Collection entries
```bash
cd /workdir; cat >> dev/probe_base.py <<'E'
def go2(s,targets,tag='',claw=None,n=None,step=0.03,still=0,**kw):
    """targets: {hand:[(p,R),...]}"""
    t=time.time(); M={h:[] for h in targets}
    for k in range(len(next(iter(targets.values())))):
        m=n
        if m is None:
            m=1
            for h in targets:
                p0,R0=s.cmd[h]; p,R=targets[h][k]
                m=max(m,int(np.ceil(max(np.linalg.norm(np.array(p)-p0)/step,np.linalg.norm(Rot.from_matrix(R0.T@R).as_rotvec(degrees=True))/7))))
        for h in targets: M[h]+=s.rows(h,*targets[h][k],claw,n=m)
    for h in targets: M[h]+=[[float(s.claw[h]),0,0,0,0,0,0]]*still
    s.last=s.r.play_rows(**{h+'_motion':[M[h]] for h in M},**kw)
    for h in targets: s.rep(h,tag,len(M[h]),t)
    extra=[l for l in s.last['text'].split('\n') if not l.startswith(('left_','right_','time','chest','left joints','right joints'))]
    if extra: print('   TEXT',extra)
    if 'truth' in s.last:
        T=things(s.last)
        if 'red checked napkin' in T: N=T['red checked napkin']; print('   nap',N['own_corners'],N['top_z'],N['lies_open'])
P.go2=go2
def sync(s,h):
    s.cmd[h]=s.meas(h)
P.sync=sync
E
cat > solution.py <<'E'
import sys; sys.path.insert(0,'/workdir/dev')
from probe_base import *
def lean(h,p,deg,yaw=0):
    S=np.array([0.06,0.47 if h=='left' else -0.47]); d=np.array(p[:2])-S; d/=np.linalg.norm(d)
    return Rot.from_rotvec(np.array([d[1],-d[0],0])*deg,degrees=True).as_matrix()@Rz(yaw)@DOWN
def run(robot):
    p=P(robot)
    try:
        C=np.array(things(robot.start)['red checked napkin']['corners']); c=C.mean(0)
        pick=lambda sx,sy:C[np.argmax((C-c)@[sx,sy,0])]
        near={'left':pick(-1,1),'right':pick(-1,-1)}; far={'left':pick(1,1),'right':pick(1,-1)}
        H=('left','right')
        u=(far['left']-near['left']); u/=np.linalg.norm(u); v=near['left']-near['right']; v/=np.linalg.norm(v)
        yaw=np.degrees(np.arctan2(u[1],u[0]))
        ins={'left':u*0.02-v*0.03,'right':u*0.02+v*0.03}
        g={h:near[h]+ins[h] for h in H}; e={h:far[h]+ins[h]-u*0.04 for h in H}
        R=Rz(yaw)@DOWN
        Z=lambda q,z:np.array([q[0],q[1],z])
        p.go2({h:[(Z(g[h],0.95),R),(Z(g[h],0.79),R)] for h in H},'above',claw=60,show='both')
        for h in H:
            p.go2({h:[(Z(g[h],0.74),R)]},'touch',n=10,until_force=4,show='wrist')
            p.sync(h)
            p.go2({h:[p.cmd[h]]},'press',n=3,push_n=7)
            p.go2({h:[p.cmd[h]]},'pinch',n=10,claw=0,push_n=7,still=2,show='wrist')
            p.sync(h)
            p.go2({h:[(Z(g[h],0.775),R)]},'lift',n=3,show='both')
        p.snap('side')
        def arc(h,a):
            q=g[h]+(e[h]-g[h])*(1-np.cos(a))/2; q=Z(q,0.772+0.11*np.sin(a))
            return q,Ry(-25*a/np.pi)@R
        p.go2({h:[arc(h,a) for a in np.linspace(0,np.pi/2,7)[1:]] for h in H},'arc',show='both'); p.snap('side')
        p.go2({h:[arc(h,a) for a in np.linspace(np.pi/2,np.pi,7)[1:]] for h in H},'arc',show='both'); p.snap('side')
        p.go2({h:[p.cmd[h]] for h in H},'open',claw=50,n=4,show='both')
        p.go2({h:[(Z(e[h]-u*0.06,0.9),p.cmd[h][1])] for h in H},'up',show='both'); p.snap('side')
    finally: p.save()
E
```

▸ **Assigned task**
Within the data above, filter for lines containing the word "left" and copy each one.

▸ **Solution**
    extra=[l for l in s.last['text'].split('\n') if not l.startswith(('left_','right_','time','chest','left joints','right joints'))]
    S=np.array([0.06,0.47 if h=='left' else -0.47]); d=np.array(p[:2])-S; d/=np.linalg.norm(d)
        near={'left':pick(-1,1),'right':pick(-1,-1)}; far={'left':pick(1,1),'right':pick(1,-1)}
        H=('left','right')
        u=(far['left']-near['left']); u/=np.linalg.norm(u); v=near['left']-near['right']; v/=np.linalg.norm(v)
        ins={'left':u*0.02-v*0.03,'right':u*0.02+v*0.03}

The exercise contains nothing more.